Concurrently with or as soon as practical following the closing of the Median acquisition, we will acquire substantially all of Median’s real estate assets under a sale and leaseback agreement. We will either assume or novate any third party debt attributable to the real estate assets or provide the cash required to repay the third party debt. The purchase price we are required to pay for the real estate assets will be offset, pro rata, against amounts of debt that we assume or have provided cash to repay, and/or against the amounts of loans previously made. The sale and leaseback transactions are conditioned on the acquisition of Median described above and is also subject to customary real estate, regulatory and other closing conditions, including waiver of any statutory pre-emption rights by local municipalities. To the extent we are unable to acquire the entire Median portfolio as contemplated, we will have a right of first refusal with regard to any new real estate properties owned or acquired by Median.

Upon our acquisition of the real estate assets, we will lease them back to Median under a 27 year master lease, with annual escalators at the greater of one percent or 70% of the German consumer price index. We expect the transactions to be completed during the first quarter of 2015.

An affiliate of Waterland controls RHM, the operator and lessee of the German facilities that we currently own.

Subject to prevailing market conditions, we intend to finance the Median transactions with the assumption of existing mortgage debt on the facilities, net proceeds of borrowings under our Credit Facility, new secured and unsecured debt issuances, equity issuances, or a combination thereof.

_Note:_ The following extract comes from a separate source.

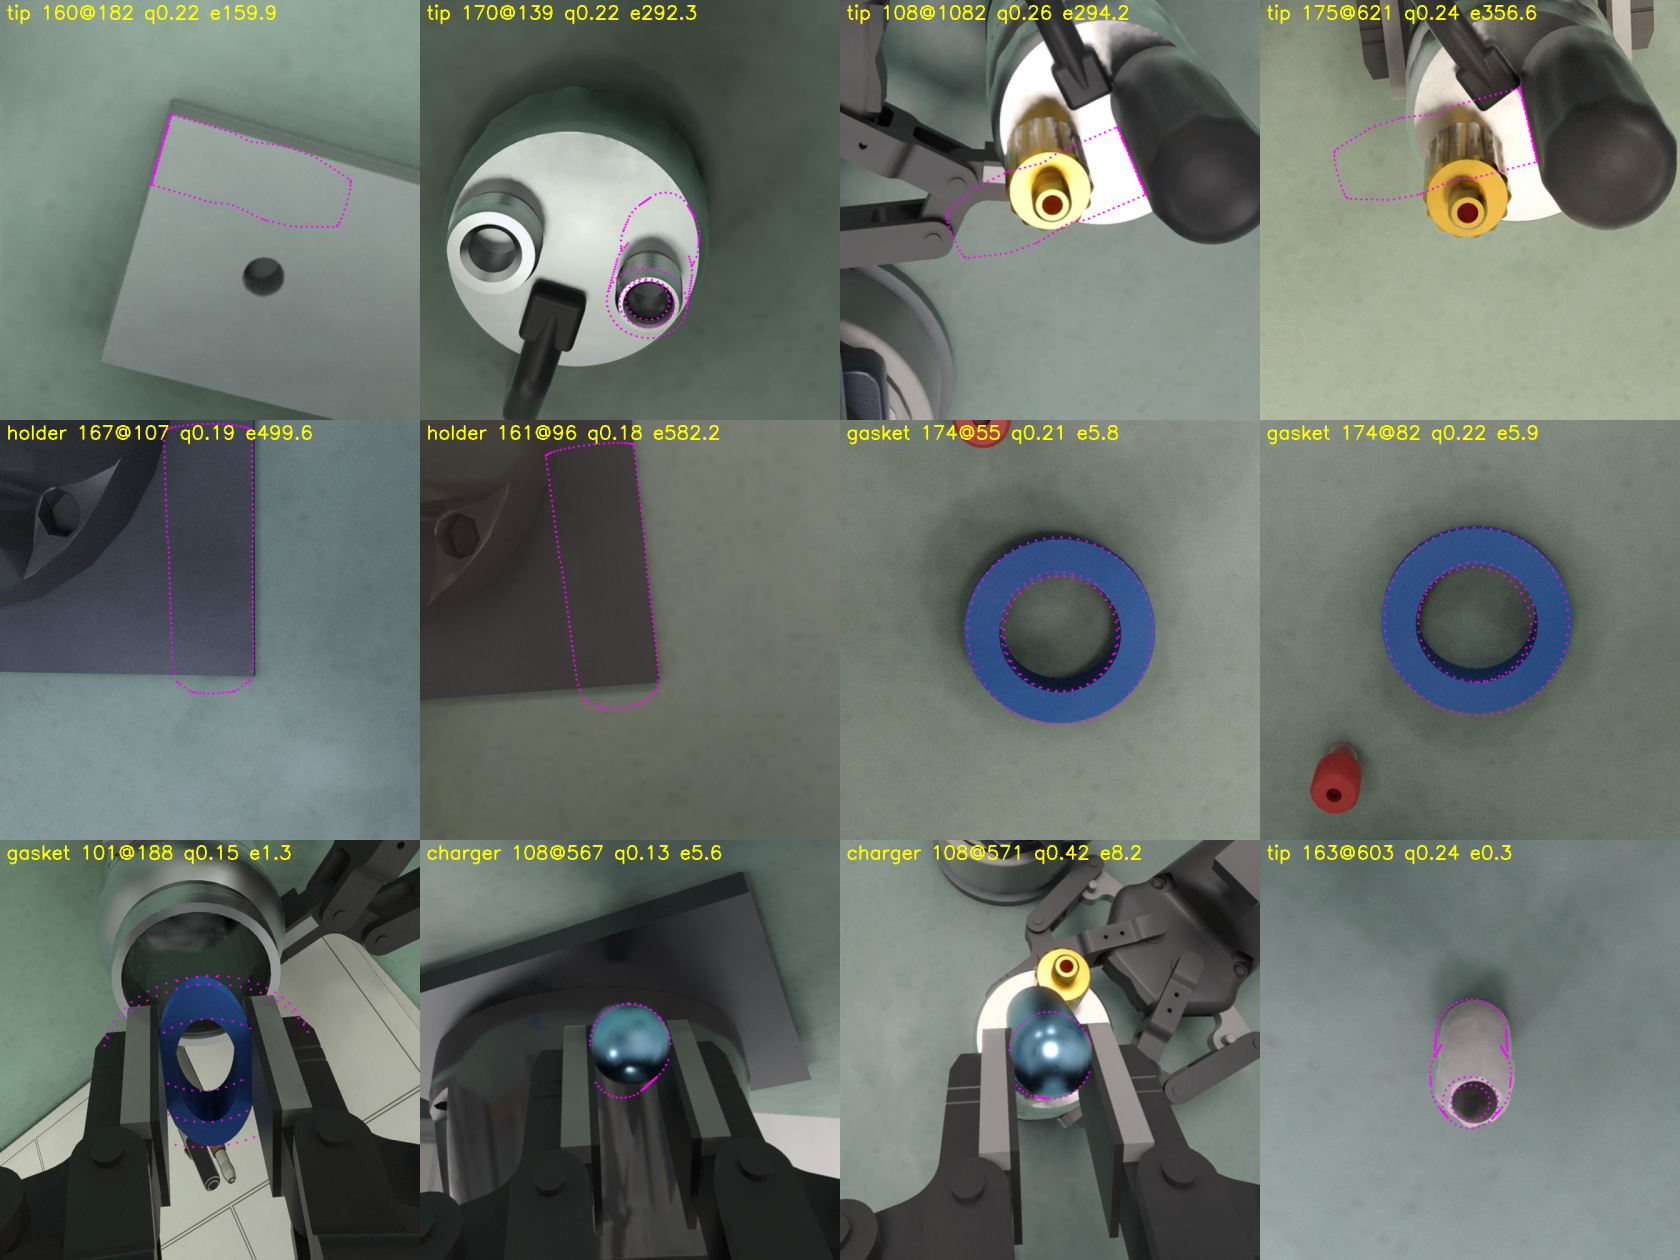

On October 17, 2014, we exercised the $250 million accordion to our existing Credit Facilty which increased the current aggregate committed size of the facility to $1.15 billion. In addition, we negotiated for a new accordion of up to $400 million, for total aggregate capacity of $1.55 billion. We also amended the Credit Facility to increase the alternative currency sublimit to €500 million and certain covenants in order to permit us to consummate and finance the Median transactions. Finally, we have received a commitment letter from J.P. Morgan, pursuant to which JPM and a syndicate of lenders have agreed to fund a new one-year senior unsecured term loan of up to $225 million. The commitment letter is subject to customary conditions for this this type of financing, including, but not limited to, consummation of the Median transactions. The commitment letter provides that, subject to certain exceptions, the commitment will be reduced by the amount of additional debt and equity capital that we raise (or if the term loan is then funded we will be obligated to repay the term loan in such amount).

Other Acquisitions and Financing

On October 31, 2014, we acquired a 237-bed acute care hospital, four medical office buildings and a behavioral health facility in Sherman, Texas for $32.5 million. Alecto Healthcare Services is the tenant and operator pursuant to a 15-year lease agreement with three five-year extension options. In addition we agreed to fund a working capital loan up to $7.5 million, of which $3 million was funded on October 31, 2014.

On September 18, 2014, we entered into definitive agreements to acquire three RHM rehabilitation facilities in Germany for an aggregate purchase price of €63.6 million (approximately $81 million). These facilities include: Bad Mergentheim (211 beds), Bad Tolz (248 beds), and Bad Liebenstein (271 beds). All three properties will be included under our existing master lease agreement with RHM. On November 4, 2014, we closed on the Bad Liebenstein facility and expect to close on the other two facilities in the 2014 fourth quarter.

During November 2014, we sold 0.8 million shares of our common stock under our at-the-market equity offering program, at an average price of $13.62 per share resulting in net proceeds of $10.3 million.